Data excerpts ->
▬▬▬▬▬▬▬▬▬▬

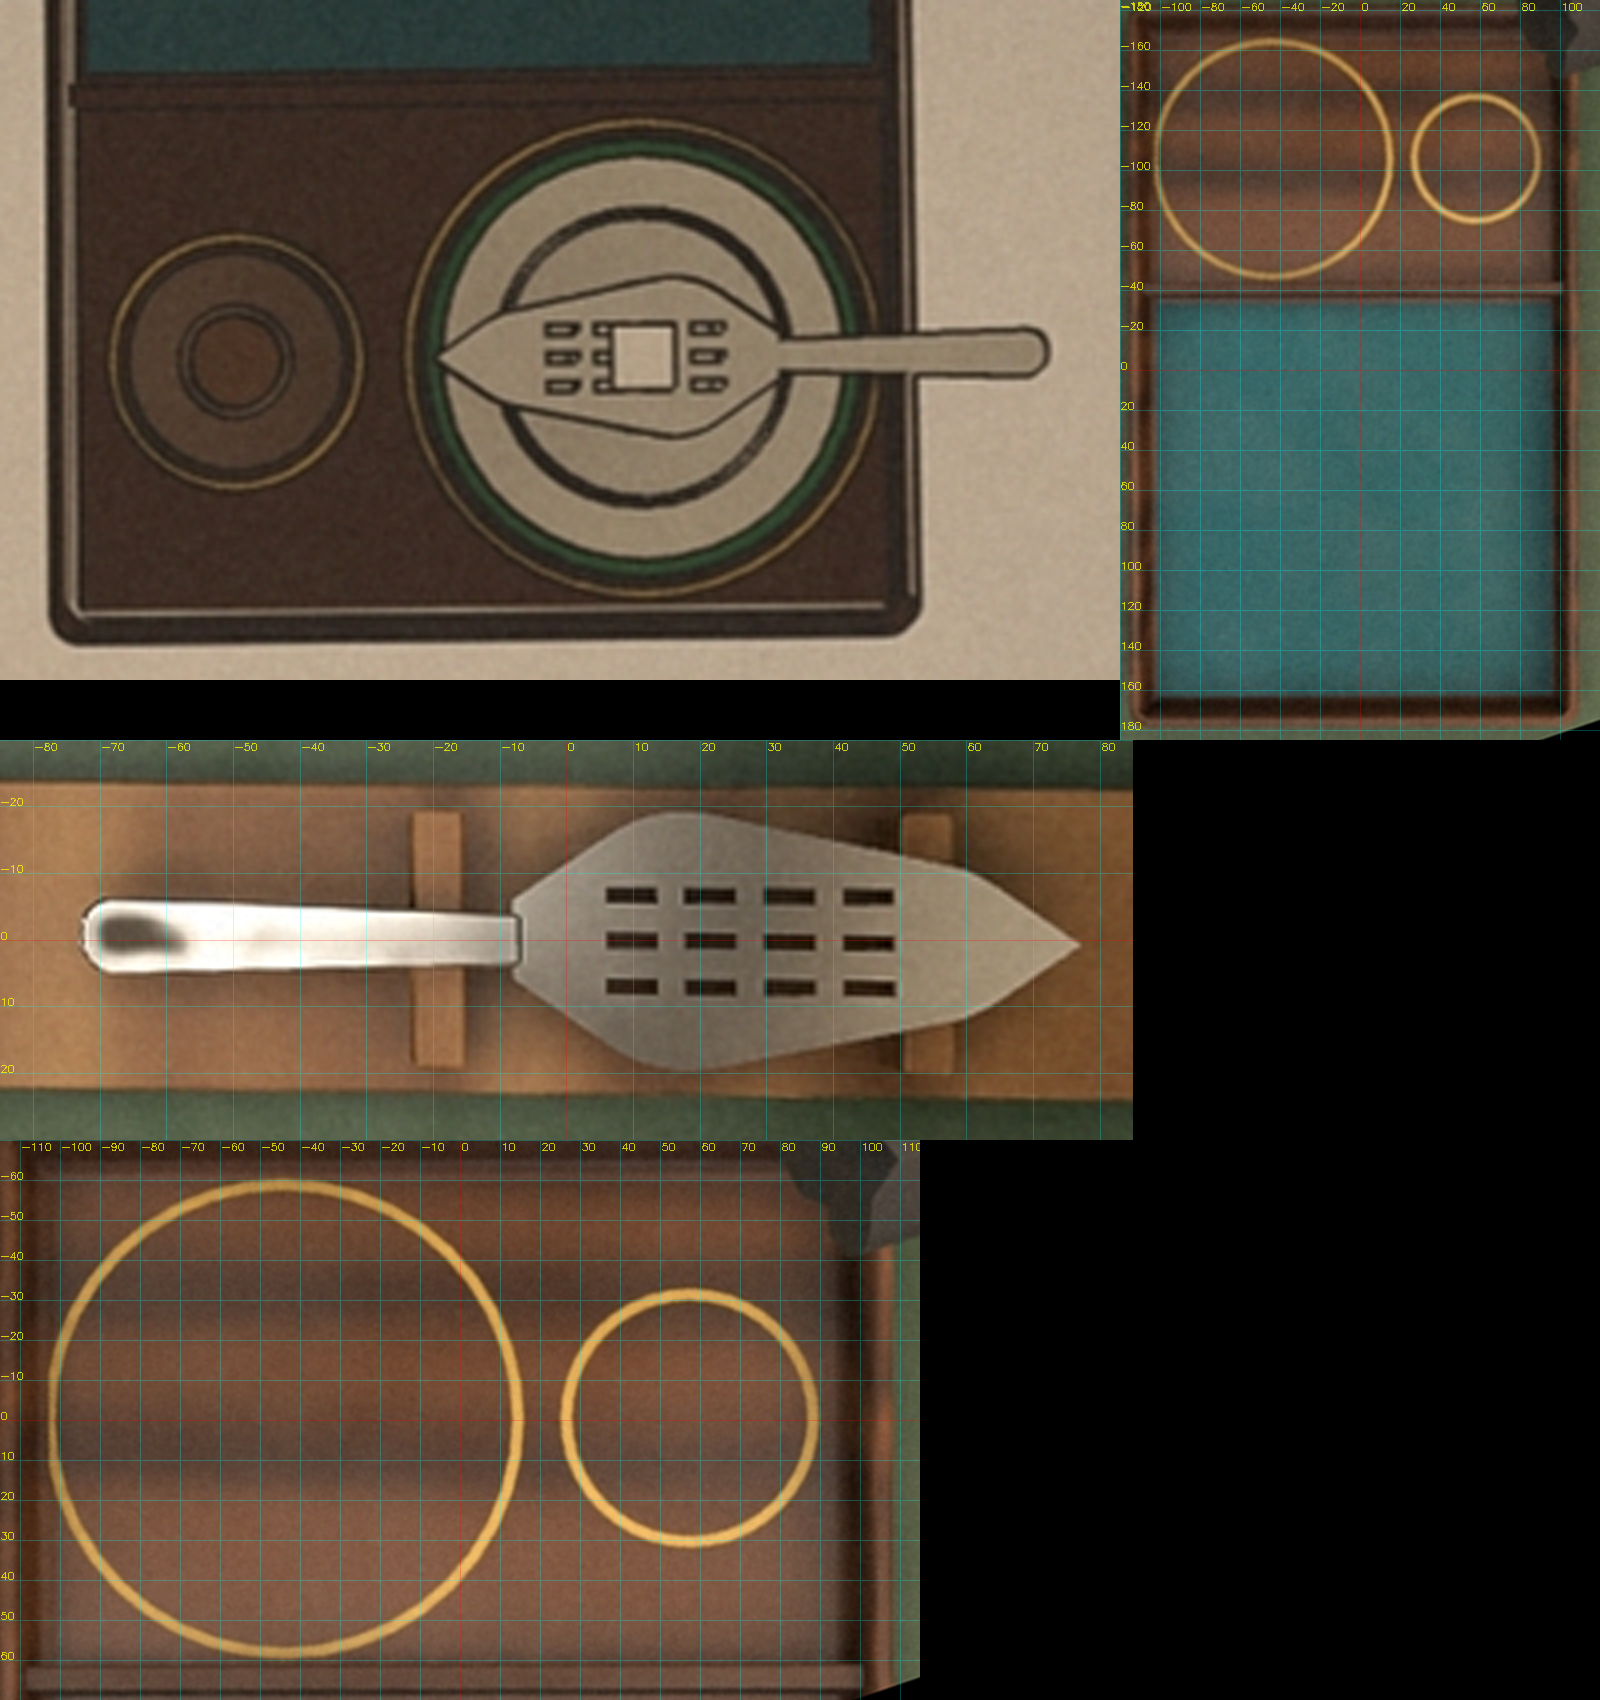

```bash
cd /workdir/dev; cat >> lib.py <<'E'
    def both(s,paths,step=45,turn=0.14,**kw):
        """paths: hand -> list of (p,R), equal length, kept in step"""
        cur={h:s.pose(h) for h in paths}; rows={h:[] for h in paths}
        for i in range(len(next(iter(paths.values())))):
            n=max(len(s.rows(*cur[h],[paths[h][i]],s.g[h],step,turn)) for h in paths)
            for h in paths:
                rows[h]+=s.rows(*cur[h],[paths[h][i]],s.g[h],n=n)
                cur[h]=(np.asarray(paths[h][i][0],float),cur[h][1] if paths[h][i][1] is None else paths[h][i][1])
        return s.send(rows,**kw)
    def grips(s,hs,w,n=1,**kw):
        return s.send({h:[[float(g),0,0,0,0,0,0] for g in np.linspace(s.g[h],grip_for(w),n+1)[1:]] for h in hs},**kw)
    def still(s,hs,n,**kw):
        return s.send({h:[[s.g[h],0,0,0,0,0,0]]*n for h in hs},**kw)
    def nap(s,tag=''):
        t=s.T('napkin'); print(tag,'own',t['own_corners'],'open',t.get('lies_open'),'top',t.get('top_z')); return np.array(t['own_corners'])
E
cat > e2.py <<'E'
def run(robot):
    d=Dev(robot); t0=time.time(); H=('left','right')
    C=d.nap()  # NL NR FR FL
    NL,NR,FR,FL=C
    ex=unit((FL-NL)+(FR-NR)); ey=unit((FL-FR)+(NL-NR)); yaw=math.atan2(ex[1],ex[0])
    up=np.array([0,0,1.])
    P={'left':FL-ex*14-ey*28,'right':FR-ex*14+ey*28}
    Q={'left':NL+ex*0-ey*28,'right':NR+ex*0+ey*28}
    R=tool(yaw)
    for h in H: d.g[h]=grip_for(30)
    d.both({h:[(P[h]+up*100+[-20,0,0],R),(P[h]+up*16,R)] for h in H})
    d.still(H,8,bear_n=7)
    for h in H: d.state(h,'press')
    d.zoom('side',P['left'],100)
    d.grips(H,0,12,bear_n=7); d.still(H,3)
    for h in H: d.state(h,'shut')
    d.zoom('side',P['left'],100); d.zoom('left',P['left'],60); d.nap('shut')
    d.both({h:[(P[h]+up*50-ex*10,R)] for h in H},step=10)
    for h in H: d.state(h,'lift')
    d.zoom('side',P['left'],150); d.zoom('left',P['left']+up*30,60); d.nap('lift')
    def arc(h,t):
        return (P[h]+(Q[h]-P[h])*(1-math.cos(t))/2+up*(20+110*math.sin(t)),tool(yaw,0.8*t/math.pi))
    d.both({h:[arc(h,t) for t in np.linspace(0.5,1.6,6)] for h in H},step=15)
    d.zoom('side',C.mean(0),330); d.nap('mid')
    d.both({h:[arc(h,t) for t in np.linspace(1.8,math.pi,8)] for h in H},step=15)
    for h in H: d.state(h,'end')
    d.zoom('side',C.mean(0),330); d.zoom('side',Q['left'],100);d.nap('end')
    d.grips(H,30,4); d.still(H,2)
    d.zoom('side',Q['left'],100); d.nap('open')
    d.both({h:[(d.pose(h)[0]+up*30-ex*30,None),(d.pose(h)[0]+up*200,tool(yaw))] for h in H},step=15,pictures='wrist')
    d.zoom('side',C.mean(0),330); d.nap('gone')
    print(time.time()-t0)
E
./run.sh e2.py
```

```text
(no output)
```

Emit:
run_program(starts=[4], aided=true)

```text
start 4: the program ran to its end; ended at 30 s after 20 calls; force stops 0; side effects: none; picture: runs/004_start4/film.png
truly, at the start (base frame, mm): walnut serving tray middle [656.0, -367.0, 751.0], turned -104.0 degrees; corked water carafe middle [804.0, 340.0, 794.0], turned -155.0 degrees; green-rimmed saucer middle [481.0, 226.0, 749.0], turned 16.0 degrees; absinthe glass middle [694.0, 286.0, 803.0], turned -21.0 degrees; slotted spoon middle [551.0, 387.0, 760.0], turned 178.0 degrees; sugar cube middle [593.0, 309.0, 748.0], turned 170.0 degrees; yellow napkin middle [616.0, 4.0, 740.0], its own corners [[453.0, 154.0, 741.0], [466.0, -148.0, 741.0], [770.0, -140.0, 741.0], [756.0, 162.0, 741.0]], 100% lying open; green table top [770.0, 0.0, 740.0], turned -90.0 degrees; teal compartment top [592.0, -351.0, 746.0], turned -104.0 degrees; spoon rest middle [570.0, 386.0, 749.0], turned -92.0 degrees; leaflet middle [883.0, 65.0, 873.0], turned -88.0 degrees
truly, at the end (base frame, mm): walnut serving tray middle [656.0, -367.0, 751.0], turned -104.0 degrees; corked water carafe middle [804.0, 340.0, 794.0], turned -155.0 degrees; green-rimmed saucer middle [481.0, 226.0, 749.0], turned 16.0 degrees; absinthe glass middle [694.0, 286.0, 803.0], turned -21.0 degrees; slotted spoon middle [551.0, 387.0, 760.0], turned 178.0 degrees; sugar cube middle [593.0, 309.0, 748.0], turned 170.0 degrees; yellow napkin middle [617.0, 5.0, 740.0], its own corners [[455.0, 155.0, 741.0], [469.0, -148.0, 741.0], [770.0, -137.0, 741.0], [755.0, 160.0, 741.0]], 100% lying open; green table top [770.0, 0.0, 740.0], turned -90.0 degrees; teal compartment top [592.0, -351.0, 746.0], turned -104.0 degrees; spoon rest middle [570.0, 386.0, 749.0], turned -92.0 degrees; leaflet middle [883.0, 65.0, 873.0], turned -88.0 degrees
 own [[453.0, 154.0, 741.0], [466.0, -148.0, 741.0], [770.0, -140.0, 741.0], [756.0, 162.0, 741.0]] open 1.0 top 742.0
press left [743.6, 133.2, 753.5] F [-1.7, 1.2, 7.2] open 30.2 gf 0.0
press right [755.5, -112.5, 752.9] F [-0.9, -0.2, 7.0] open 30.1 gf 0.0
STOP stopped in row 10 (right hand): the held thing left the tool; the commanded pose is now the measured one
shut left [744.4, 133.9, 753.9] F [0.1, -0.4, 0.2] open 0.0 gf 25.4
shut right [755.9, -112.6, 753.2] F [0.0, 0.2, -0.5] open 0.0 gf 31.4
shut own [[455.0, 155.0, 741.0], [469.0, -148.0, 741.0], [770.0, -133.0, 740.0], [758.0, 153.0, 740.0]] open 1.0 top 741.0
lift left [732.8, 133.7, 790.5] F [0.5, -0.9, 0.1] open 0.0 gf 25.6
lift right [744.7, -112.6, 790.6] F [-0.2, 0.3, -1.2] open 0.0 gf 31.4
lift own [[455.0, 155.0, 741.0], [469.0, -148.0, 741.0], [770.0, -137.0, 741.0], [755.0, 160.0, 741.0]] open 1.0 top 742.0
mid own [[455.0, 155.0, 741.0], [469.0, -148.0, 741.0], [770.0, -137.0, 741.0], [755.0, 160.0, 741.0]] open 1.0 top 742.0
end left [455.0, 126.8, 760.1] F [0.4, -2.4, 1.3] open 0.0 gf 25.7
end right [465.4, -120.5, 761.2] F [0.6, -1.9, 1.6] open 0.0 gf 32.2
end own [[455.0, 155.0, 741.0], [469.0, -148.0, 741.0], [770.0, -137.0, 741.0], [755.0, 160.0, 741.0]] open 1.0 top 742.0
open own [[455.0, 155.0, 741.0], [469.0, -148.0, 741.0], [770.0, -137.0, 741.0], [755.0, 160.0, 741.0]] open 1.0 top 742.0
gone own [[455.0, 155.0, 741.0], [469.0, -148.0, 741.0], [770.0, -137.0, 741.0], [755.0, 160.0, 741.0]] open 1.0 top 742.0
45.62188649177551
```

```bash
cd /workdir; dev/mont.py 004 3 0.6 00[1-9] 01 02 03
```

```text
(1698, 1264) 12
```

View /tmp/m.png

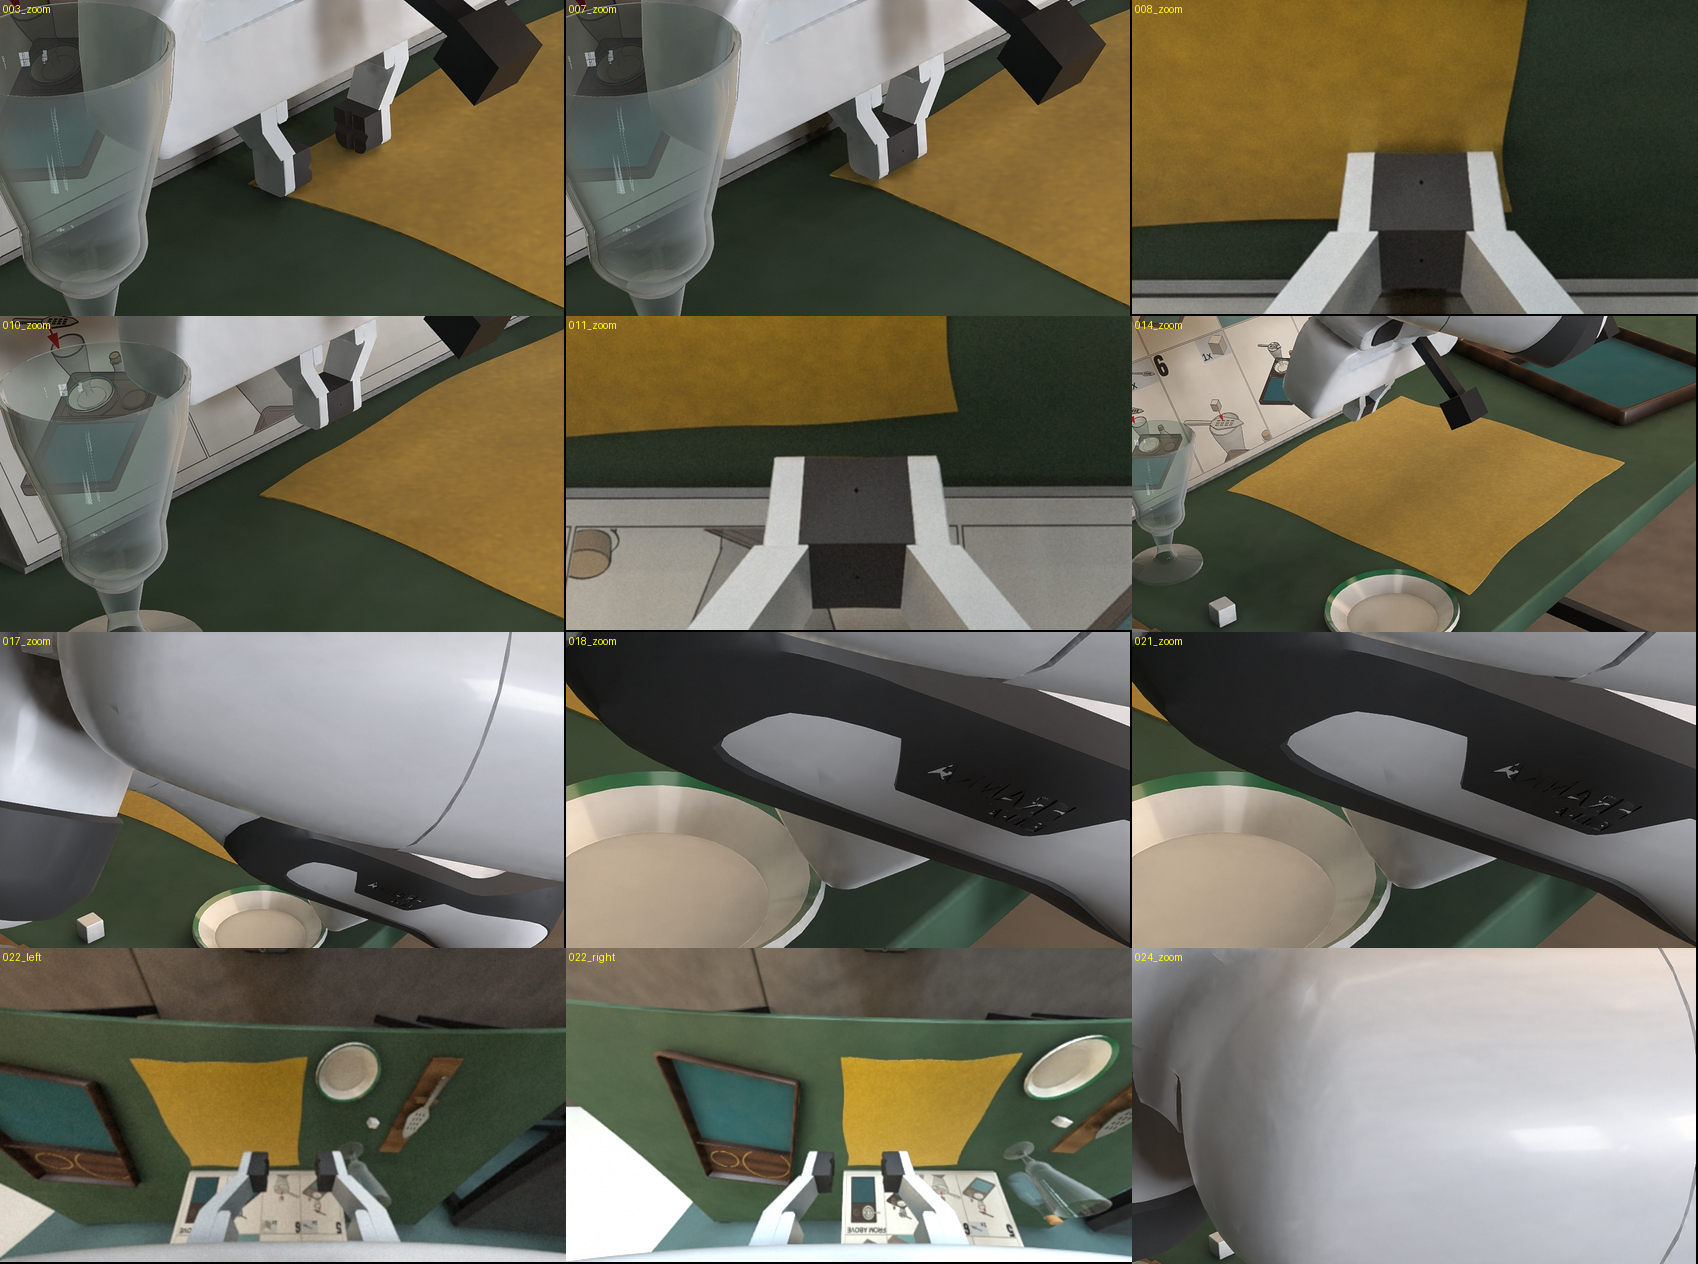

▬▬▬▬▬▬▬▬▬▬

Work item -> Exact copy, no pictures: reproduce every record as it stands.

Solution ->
```bash
cd /workdir/dev; cat >> lib.py <<'E'
    def both(s,paths,step=45,turn=0.14,**kw):
        """paths: hand -> list of (p,R), equal length, kept in step"""
        cur={h:s.pose(h) for h in paths}; rows={h:[] for h in paths}
        for i in range(len(next(iter(paths.values())))):
            n=max(len(s.rows(*cur[h],[paths[h][i]],s.g[h],step,turn)) for h in paths)
            for h in paths:
                rows[h]+=s.rows(*cur[h],[paths[h][i]],s.g[h],n=n)
                cur[h]=(np.asarray(paths[h][i][0],float),cur[h][1] if paths[h][i][1] is None else paths[h][i][1])
        return s.send(rows,**kw)
    def grips(s,hs,w,n=1,**kw):
        return s.send({h:[[float(g),0,0,0,0,0,0] for g in np.linspace(s.g[h],grip_for(w),n+1)[1:]] for h in hs},**kw)
    def still(s,hs,n,**kw):
        return s.send({h:[[s.g[h],0,0,0,0,0,0]]*n for h in hs},**kw)
    def nap(s,tag=''):
        t=s.T('napkin'); print(tag,'own',t['own_corners'],'open',t.get('lies_open'),'top',t.get('top_z')); return np.array(t['own_corners'])
E
cat > e2.py <<'E'
def run(robot):
    d=Dev(robot); t0=time.time(); H=('left','right')
    C=d.nap()  # NL NR FR FL
    NL,NR,FR,FL=C
    ex=unit((FL-NL)+(FR-NR)); ey=unit((FL-FR)+(NL-NR)); yaw=math.atan2(ex[1],ex[0])
    up=np.array([0,0,1.])
    P={'left':FL-ex*14-ey*28,'right':FR-ex*14+ey*28}
    Q={'left':NL+ex*0-ey*28,'right':NR+ex*0+ey*28}
    R=tool(yaw)
    for h in H: d.g[h]=grip_for(30)
    d.both({h:[(P[h]+up*100+[-20,0,0],R),(P[h]+up*16,R)] for h in H})
    d.still(H,8,bear_n=7)
    for h in H: d.state(h,'press')
    d.zoom('side',P['left'],100)
    d.grips(H,0,12,bear_n=7); d.still(H,3)
    for h in H: d.state(h,'shut')
    d.zoom('side',P['left'],100); d.zoom('left',P['left'],60); d.nap('shut')
    d.both({h:[(P[h]+up*50-ex*10,R)] for h in H},step=10)
    for h in H: d.state(h,'lift')
    d.zoom('side',P['left'],150); d.zoom('left',P['left']+up*30,60); d.nap('lift')
    def arc(h,t):
        return (P[h]+(Q[h]-P[h])*(1-math.cos(t))/2+up*(20+110*math.sin(t)),tool(yaw,0.8*t/math.pi))
    d.both({h:[arc(h,t) for t in np.linspace(0.5,1.6,6)] for h in H},step=15)
    d.zoom('side',C.mean(0),330); d.nap('mid')
    d.both({h:[arc(h,t) for t in np.linspace(1.8,math.pi,8)] for h in H},step=15)
    for h in H: d.state(h,'end')
    d.zoom('side',C.mean(0),330); d.zoom('side',Q['left'],100);d.nap('end')
    d.grips(H,30,4); d.still(H,2)
    d.zoom('side',Q['left'],100); d.nap('open')
    d.both({h:[(d.pose(h)[0]+up*30-ex*30,None),(d.pose(h)[0]+up*200,tool(yaw))] for h in H},step=15,pictures='wrist')
    d.zoom('side',C.mean(0),330); d.nap('gone')
    print(time.time()-t0)
E
./run.sh e2.py
```

```text
(no output)
```

Emit:
run_program(starts=[4], aided=true)

```text
start 4: the program ran to its end; ended at 30 s after 20 calls; force stops 0; side effects: none; picture: runs/004_start4/film.png
truly, at the start (base frame, mm): walnut serving tray middle [656.0, -367.0, 751.0], turned -104.0 degrees; corked water carafe middle [804.0, 340.0, 794.0], turned -155.0 degrees; green-rimmed saucer middle [481.0, 226.0, 749.0], turned 16.0 degrees; absinthe glass middle [694.0, 286.0, 803.0], turned -21.0 degrees; slotted spoon middle [551.0, 387.0, 760.0], turned 178.0 degrees; sugar cube middle [593.0, 309.0, 748.0], turned 170.0 degrees; yellow napkin middle [616.0, 4.0, 740.0], its own corners [[453.0, 154.0, 741.0], [466.0, -148.0, 741.0], [770.0, -140.0, 741.0], [756.0, 162.0, 741.0]], 100% lying open; green table top [770.0, 0.0, 740.0], turned -90.0 degrees; teal compartment top [592.0, -351.0, 746.0], turned -104.0 degrees; spoon rest middle [570.0, 386.0, 749.0], turned -92.0 degrees; leaflet middle [883.0, 65.0, 873.0], turned -88.0 degrees
truly, at the end (base frame, mm): walnut serving tray middle [656.0, -367.0, 751.0], turned -104.0 degrees; corked water carafe middle [804.0, 340.0, 794.0], turned -155.0 degrees; green-rimmed saucer middle [481.0, 226.0, 749.0], turned 16.0 degrees; absinthe glass middle [694.0, 286.0, 803.0], turned -21.0 degrees; slotted spoon middle [551.0, 387.0, 760.0], turned 178.0 degrees; sugar cube middle [593.0, 309.0, 748.0], turned 170.0 degrees; yellow napkin middle [617.0, 5.0, 740.0], its own corners [[455.0, 155.0, 741.0], [469.0, -148.0, 741.0], [770.0, -137.0, 741.0], [755.0, 160.0, 741.0]], 100% lying open; green table top [770.0, 0.0, 740.0], turned -90.0 degrees; teal compartment top [592.0, -351.0, 746.0], turned -104.0 degrees; spoon rest middle [570.0, 386.0, 749.0], turned -92.0 degrees; leaflet middle [883.0, 65.0, 873.0], turned -88.0 degrees
 own [[453.0, 154.0, 741.0], [466.0, -148.0, 741.0], [770.0, -140.0, 741.0], [756.0, 162.0, 741.0]] open 1.0 top 742.0
press left [743.6, 133.2, 753.5] F [-1.7, 1.2, 7.2] open 30.2 gf 0.0
press right [755.5, -112.5, 752.9] F [-0.9, -0.2, 7.0] open 30.1 gf 0.0
STOP stopped in row 10 (right hand): the held thing left the tool; the commanded pose is now the measured one
shut left [744.4, 133.9, 753.9] F [0.1, -0.4, 0.2] open 0.0 gf 25.4
shut right [755.9, -112.6, 753.2] F [0.0, 0.2, -0.5] open 0.0 gf 31.4
shut own [[455.0, 155.0, 741.0], [469.0, -148.0, 741.0], [770.0, -133.0, 740.0], [758.0, 153.0, 740.0]] open 1.0 top 741.0
lift left [732.8, 133.7, 790.5] F [0.5, -0.9, 0.1] open 0.0 gf 25.6
lift right [744.7, -112.6, 790.6] F [-0.2, 0.3, -1.2] open 0.0 gf 31.4
lift own [[455.0, 155.0, 741.0], [469.0, -148.0, 741.0], [770.0, -137.0, 741.0], [755.0, 160.0, 741.0]] open 1.0 top 742.0
mid own [[455.0, 155.0, 741.0], [469.0, -148.0, 741.0], [770.0, -137.0, 741.0], [755.0, 160.0, 741.0]] open 1.0 top 742.0
end left [455.0, 126.8, 760.1] F [0.4, -2.4, 1.3] open 0.0 gf 25.7
end right [465.4, -120.5, 761.2] F [0.6, -1.9, 1.6] open 0.0 gf 32.2
end own [[455.0, 155.0, 741.0], [469.0, -148.0, 741.0], [770.0, -137.0, 741.0], [755.0, 160.0, 741.0]] open 1.0 top 742.0
open own [[455.0, 155.0, 741.0], [469.0, -148.0, 741.0], [770.0, -137.0, 741.0], [755.0, 160.0, 741.0]] open 1.0 top 742.0
gone own [[455.0, 155.0, 741.0], [469.0, -148.0, 741.0], [770.0, -137.0, 741.0], [755.0, 160.0, 741.0]] open 1.0 top 742.0
45.62188649177551
```

```bash
cd /workdir; dev/mont.py 004 3 0.6 00[1-9] 01 02 03
```

```text
(1698, 1264) 12
```

View /tmp/m.png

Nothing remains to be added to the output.